I recently watched The Social Dilemma, a documentary that dissects the darker aspects of social media platforms and similar tech mega-services like Google and YouTube. There’s loads to be written about this film, but I want to focus on how the algorithms that go into these apps seek to keep you scrolling, refreshing, or otherwise exploring posts rather than putting down your device or looking at another app.
The film explains how social media companies do this so that you can also look at ads regularly placed between recommended content – it is the advertisers, not the users, who are paying these companies after all. But there are horrifying statistics on the effects of these algorithms.
Rates of teen and young-adult depression, anxiety, loneliness, and suicide have increased considerably since social media apps were introduced on mobile phones. Authoritarian regimes have used social media to dictate what content the users of their country see, as well as content foreign users see, to sow division or even try to determine election outcomes abroad. Conspiracy theories have gone viral, often leading to violent outbursts by their believers, as algorithms found out that such content makes people use the social media apps more.

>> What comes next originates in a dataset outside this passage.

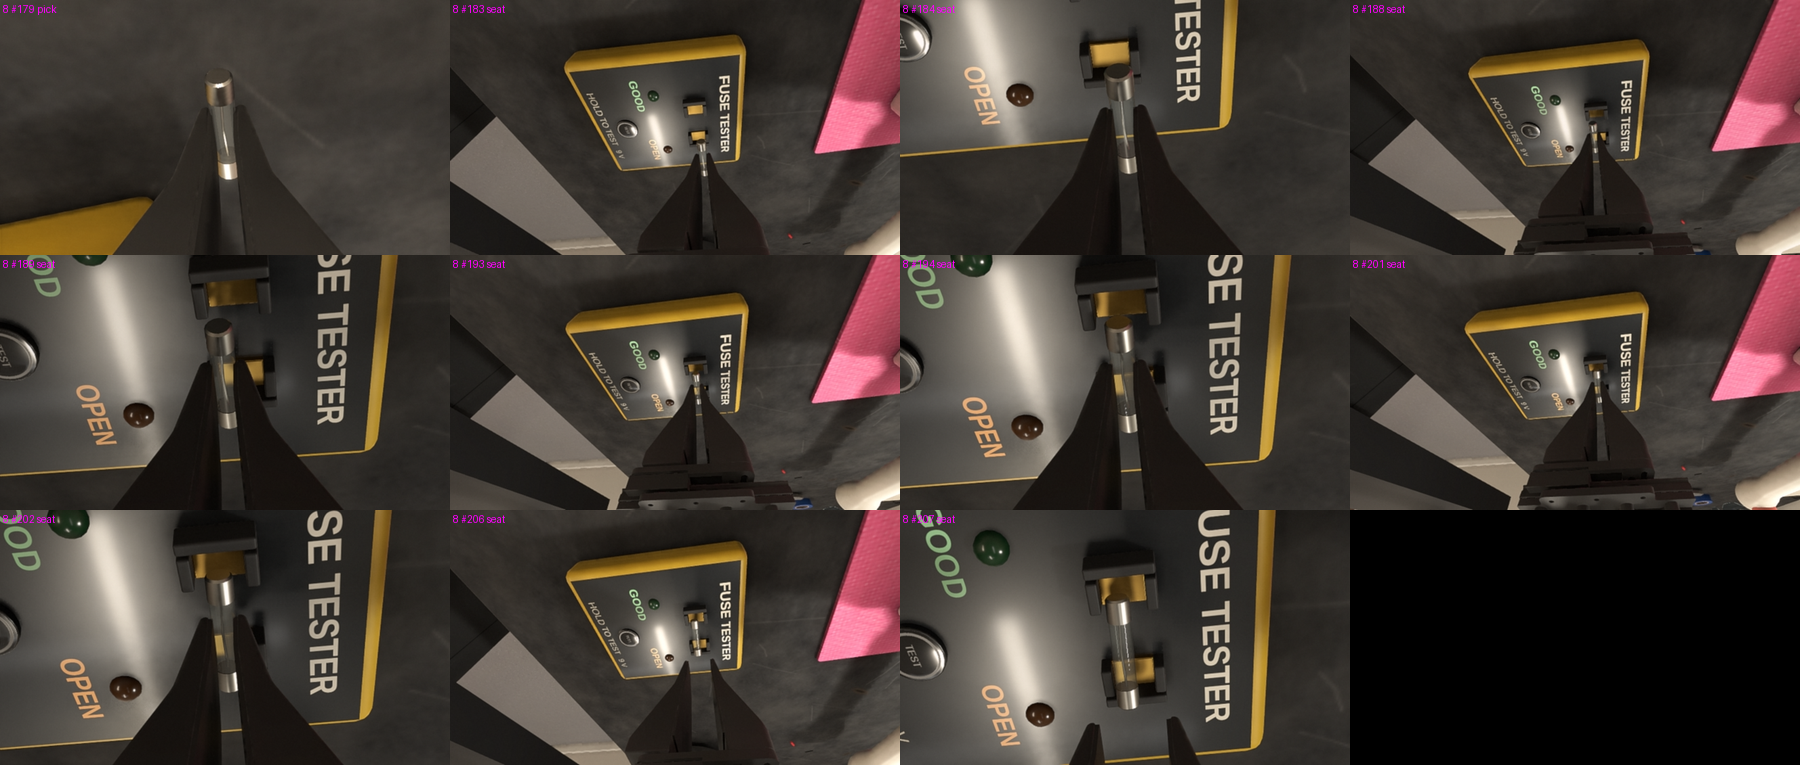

Math is behind all these algorithms. Computers, supercomputers, AI, would all not be possible without the laws of mathematics, and it is for this reason that I think mathematicians should take films like The Social Dilemma very seriously. Mathematicians are a notoriously poorly-understood bunch — we conjecture and prove theorems about abstract concepts, and often struggle to either argue for their relevance or warn other users (scientists, engineers, financial analysts, tech companies) of their power.
Even though it is a struggle, it’s one that I believe all mathematicians should engage in daily. In a world more driven by data than ever before in human history, to strive for an understanding of the numbers, equations, and dynamics at play is vital for our survival. Mathematicians, and the mathematically minded, should do as much as possible to assert their perspectives on the future of their field and how it should be used in other fields.
There have been some positive steps in this direction. A few big AI companies and developers have agreed to pause advancements on this technology and more deeply research the inner-workings of large-language models – they will need a deep understanding of mathematics to do this. And throughout modern history, scientific labs have hired many mathematicians to lead theoretical departments when studying new and powerful technology – many of us saw this in another recent film, Oppenheimer.
But climate change and destabilizing forces on democratic nations (to name a few existential threats) require mathematicians to take more drastic measures than ever. More mathematicians should be involved in efforts to protect democracy and present effective strategies for combating social problems. We should also, in tandem, enhance our knowledge of ethics and increase participation in mathematics by historically underrepresented groups (both of which are still lacking in almost every mathematics Ph.D. program).
In short, my Tweet (or X-post?) is that mathematicians should seek to become more involved in the social arena, providing our knowledge in thoughtful, inclusive, and humanist ways. This dilemma should be on our minds as much as the next steps in our proofs.